= One Scotland Gazetteer =

The One Scotland Gazetteer is the definitive national land, property and address dataset for Scotland that is published by Spatial Information Service within the Improvement Service. It is compiled using information from all 32 Scottish councils and produced to common standards and specification. It is not to be confused with the Royal Mail Postcode Address File (PAF) which is only a list of mail delivery locations.

The Improvement Service Spatial Information Service also manages Tellmescotland ( portal for accessing public information notices issued by local authorities across Scotland) and the Spatial Hub - which compiles and publishes other local authority spatial datasets.

==History==
In 2000, the Scottish Executive (now Scottish Government) set up a Modernising Government Fund to improve public services. In 2002 a proposal was made around Definitive National Addressing for Scotland (DNA Scotland), with all 32 Scottish councils involved. The project was aimed at producing common standards and to establish corporate address gazetteers within each local authority. The gazetteer began in 2003 as the National Gazetteer for Scotland.
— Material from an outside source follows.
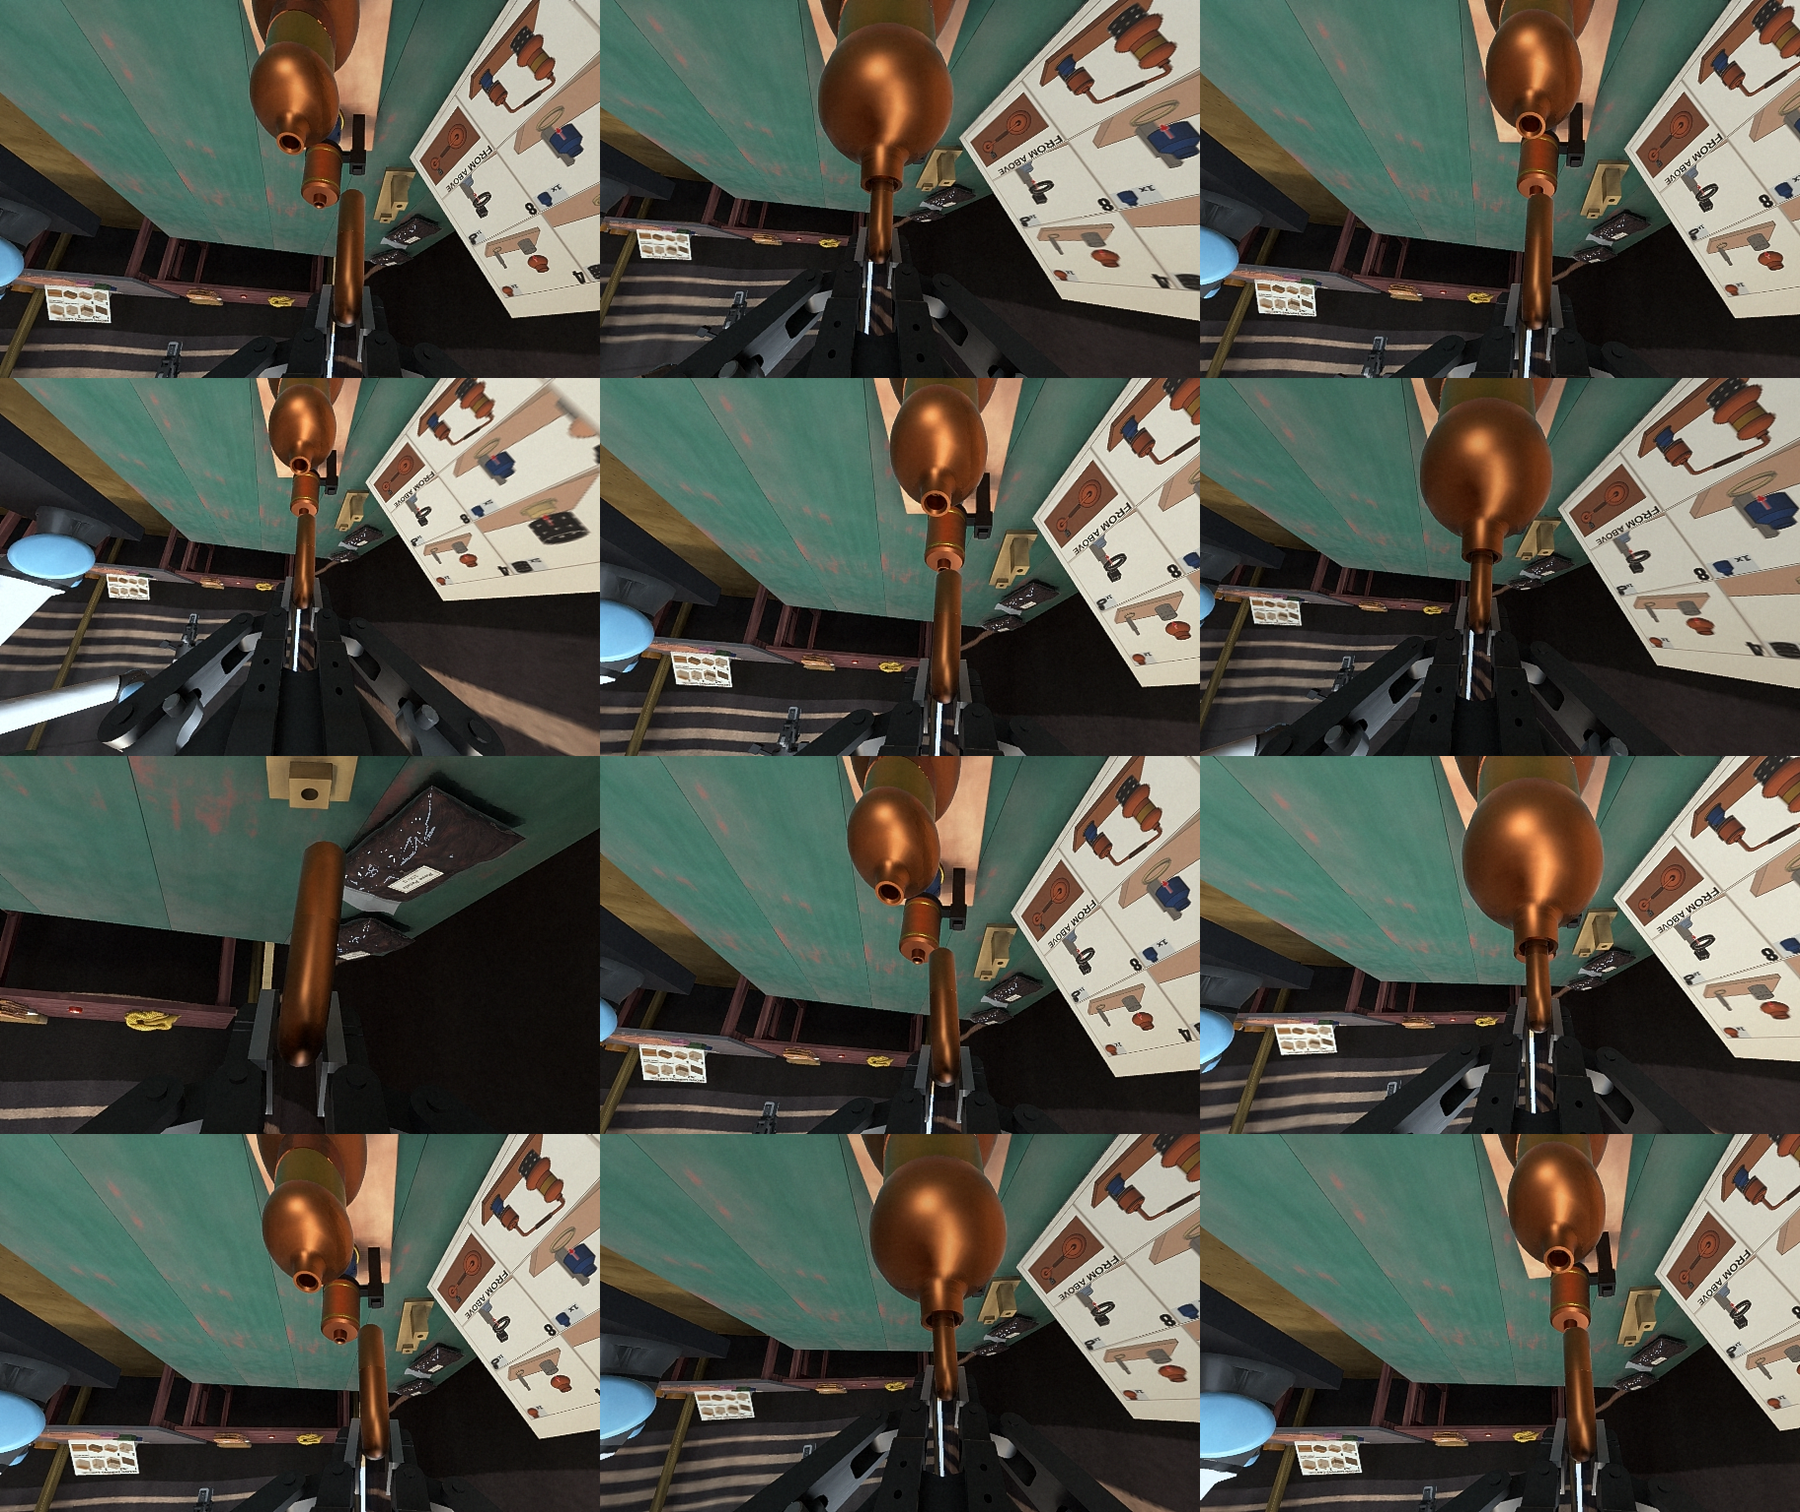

In 2007 it was renamed to 'One Scotland Gazetteer' and was relaunched with a refreshed website design in late 2017.

The One Scotland Gazetteer is used by the wider Scottish public sector inc.for eDevelopment (Planning & Building Standards), The Energy Saving Trust (for energy performance certificates) and for the National Landlord Registration Scheme.

The dataset also feeds into Ordnance Survey's AddressBase dataset via Geoplace who compile the address gazetteers from all 353 English, 22 Welsh and 32 Scottish local authorities.

==Standards==
Local Authorities have statutory obligations in regard to planning, building standards and street naming and numbering in Scotland They are the source of definitive address information in their local government area and also the source of any change intelligence about land or property.

The INSPIRE Directive of the European Union came into force in 2007, which introduced formal requirements around Spatial data infrastructure, which the Scottish Parliament then legislated for in 2009.

Data from the One Scotland Gazetteer compiles with the BS7666 standard.